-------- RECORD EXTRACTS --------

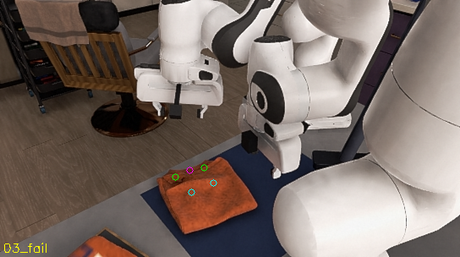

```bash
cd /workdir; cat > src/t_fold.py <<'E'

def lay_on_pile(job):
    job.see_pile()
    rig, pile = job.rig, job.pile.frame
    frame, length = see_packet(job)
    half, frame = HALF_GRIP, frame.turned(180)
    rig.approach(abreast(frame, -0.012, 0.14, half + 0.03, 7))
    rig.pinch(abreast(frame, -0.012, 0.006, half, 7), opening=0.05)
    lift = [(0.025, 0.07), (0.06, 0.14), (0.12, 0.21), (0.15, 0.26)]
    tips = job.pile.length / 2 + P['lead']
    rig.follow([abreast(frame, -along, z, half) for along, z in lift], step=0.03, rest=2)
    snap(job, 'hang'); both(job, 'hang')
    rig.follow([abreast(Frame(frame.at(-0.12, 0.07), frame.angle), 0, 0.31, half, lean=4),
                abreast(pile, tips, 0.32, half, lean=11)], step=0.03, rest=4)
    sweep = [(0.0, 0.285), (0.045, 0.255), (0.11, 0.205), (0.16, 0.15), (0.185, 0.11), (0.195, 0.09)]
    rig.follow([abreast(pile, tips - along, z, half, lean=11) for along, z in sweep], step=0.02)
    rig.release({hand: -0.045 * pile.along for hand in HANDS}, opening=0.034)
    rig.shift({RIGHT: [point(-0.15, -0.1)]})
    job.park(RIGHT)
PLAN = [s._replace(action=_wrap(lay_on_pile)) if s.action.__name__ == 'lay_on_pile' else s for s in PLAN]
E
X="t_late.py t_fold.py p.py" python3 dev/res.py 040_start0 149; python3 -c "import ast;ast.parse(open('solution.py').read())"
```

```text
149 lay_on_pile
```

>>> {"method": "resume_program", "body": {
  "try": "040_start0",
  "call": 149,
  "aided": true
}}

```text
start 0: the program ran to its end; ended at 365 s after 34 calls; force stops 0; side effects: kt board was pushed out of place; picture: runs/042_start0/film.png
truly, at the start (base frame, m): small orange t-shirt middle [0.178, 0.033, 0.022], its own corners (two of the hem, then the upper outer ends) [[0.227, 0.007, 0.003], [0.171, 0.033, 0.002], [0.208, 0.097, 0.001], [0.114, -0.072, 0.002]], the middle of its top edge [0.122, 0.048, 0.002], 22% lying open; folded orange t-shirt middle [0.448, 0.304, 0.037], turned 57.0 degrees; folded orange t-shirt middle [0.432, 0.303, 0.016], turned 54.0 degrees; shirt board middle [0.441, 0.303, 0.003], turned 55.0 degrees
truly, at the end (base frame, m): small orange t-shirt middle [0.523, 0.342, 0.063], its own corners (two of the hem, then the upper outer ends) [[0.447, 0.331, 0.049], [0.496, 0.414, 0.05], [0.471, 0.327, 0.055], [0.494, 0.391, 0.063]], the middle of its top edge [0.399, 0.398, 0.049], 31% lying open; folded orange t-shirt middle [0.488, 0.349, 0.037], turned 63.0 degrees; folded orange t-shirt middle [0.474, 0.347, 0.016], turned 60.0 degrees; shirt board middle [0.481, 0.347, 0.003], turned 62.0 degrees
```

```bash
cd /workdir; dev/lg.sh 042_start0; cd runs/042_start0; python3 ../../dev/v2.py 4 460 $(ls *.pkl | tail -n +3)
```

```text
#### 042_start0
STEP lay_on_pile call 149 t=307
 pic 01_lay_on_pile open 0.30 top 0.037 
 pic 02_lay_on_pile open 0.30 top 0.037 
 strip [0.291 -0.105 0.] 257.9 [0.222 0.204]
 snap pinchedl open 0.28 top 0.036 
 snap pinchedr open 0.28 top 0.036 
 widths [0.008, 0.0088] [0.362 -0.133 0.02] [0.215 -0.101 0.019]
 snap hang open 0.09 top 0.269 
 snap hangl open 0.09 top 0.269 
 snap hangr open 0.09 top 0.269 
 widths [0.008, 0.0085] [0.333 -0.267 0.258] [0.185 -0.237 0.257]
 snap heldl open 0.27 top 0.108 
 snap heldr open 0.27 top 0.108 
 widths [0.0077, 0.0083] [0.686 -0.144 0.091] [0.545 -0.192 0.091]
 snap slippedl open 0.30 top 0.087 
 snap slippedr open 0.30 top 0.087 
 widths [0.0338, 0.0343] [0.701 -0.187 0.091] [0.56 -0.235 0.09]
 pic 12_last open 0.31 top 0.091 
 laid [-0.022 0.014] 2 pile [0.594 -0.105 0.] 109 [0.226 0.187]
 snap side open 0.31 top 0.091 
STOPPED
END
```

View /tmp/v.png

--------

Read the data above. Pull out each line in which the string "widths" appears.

 widths [0.008, 0.0088] [0.362 -0.133 0.02] [0.215 -0.101 0.019]
 widths [0.008, 0.0085] [0.333 -0.267 0.258] [0.185 -0.237 0.257]
 widths [0.0077, 0.0083] [0.686 -0.144 0.091] [0.545 -0.192 0.091]
 widths [0.0338, 0.0343] [0.701 -0.187 0.091] [0.56 -0.235 0.09]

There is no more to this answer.